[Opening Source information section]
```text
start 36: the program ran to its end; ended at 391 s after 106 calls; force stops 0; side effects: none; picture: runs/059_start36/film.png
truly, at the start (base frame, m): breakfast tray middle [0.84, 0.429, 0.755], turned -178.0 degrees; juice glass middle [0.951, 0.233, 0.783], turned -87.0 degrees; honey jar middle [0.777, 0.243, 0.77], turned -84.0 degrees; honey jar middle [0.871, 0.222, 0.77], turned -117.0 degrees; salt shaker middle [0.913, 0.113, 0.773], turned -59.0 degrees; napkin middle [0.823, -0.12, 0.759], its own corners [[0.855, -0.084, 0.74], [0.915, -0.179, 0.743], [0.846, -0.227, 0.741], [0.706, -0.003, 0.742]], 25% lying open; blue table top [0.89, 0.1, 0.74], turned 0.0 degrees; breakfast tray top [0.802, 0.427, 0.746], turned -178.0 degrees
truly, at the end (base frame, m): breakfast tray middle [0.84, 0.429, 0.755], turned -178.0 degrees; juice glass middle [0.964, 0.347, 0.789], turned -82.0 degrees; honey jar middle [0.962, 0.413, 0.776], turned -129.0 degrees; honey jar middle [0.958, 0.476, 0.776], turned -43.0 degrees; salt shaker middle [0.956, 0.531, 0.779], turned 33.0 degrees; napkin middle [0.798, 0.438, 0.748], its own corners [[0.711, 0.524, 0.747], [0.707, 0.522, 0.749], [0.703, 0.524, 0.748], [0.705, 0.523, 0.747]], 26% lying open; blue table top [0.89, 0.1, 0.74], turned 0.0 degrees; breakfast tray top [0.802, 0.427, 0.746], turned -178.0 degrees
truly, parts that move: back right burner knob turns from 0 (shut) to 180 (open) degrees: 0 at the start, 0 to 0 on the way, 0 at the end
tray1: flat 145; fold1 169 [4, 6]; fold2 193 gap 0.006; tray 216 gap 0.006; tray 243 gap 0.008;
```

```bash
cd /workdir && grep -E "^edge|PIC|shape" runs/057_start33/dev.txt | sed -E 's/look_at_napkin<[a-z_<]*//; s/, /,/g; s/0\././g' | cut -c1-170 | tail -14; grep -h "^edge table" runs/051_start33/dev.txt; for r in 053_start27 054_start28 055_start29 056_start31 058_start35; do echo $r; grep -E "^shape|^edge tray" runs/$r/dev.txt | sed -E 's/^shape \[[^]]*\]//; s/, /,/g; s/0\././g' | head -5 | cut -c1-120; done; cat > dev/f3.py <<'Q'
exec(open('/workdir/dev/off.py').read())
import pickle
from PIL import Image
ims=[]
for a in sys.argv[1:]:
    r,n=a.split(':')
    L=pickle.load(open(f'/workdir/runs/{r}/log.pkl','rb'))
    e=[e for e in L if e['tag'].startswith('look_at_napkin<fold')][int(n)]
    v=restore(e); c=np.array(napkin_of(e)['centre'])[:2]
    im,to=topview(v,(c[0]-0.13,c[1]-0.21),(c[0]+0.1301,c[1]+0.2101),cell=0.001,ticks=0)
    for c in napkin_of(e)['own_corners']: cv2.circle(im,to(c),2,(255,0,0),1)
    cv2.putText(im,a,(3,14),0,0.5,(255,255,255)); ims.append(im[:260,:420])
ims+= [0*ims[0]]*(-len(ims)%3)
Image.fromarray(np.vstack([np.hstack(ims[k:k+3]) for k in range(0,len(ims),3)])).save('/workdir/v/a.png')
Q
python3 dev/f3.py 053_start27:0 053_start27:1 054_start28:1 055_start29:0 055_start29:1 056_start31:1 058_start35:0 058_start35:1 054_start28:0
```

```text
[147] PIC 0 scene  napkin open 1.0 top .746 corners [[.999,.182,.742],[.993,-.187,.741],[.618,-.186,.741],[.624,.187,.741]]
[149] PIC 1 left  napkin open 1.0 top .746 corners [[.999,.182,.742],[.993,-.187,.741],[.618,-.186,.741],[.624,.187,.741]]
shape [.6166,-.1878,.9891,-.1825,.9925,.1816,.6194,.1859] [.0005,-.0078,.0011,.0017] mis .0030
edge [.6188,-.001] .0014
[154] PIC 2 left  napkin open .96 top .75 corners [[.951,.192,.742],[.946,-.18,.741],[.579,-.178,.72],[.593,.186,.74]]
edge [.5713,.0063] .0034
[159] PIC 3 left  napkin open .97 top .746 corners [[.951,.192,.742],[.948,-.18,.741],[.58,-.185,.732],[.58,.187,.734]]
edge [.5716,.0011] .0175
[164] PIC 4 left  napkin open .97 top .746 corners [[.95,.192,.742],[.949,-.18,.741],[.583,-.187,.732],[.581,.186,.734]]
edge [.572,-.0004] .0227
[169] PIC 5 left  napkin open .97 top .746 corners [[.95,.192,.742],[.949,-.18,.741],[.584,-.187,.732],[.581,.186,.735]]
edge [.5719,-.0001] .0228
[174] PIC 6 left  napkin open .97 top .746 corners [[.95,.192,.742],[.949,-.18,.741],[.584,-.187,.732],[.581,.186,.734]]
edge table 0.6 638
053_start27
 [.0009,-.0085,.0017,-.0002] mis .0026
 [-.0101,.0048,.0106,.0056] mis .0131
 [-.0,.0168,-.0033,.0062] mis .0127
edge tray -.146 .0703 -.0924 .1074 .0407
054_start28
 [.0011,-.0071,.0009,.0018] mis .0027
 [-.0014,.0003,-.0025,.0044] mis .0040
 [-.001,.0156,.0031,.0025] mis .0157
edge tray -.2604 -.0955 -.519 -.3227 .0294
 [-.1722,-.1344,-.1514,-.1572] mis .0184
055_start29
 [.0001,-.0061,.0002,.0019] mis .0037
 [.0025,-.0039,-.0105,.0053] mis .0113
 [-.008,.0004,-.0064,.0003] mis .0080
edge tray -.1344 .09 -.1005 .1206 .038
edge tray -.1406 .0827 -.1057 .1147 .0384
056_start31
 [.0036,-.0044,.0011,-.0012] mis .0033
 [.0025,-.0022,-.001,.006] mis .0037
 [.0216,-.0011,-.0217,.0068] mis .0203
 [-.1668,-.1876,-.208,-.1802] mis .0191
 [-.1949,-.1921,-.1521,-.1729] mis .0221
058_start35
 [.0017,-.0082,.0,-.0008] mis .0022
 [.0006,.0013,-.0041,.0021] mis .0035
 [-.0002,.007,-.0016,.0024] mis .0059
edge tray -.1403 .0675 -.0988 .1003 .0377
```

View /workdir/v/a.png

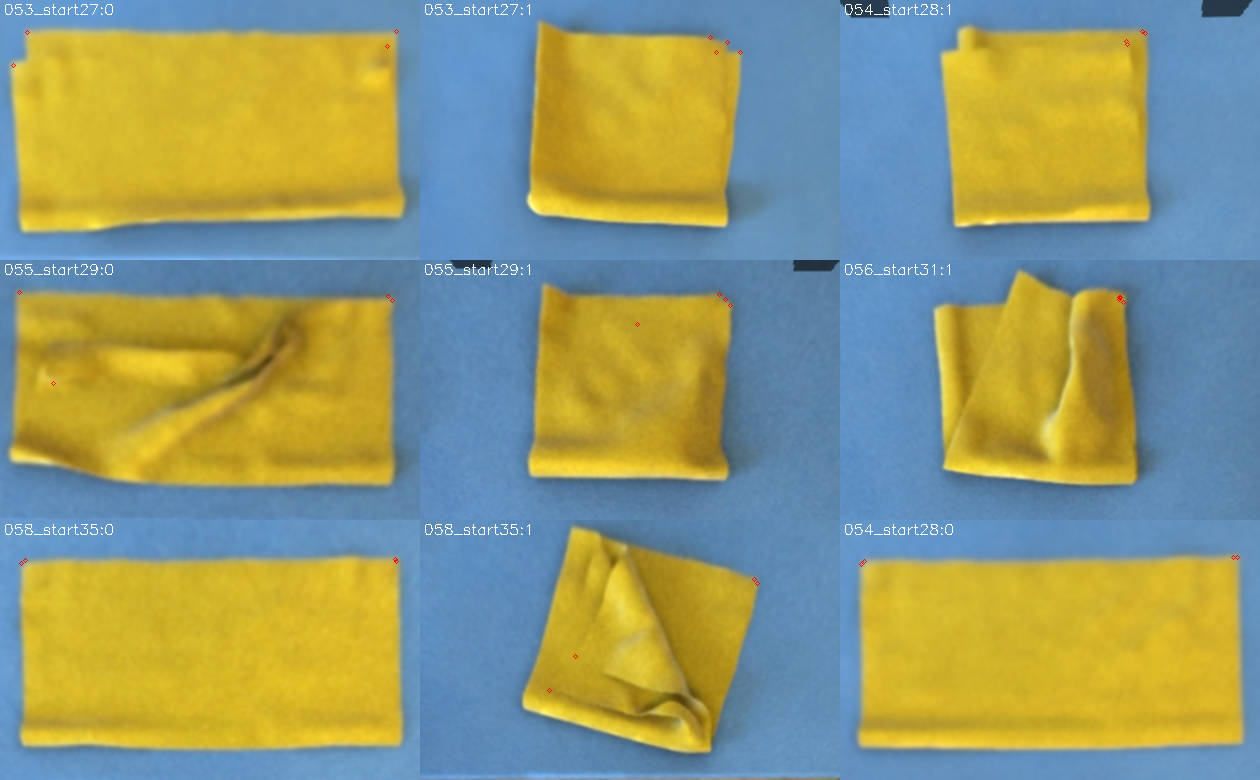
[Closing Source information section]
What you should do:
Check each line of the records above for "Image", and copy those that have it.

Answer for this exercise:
from PIL import Image
Image.fromarray(np.vstack([np.hstack(ims[k:k+3]) for k in range(0,len(ims),3)])).save('/workdir/v/a.png')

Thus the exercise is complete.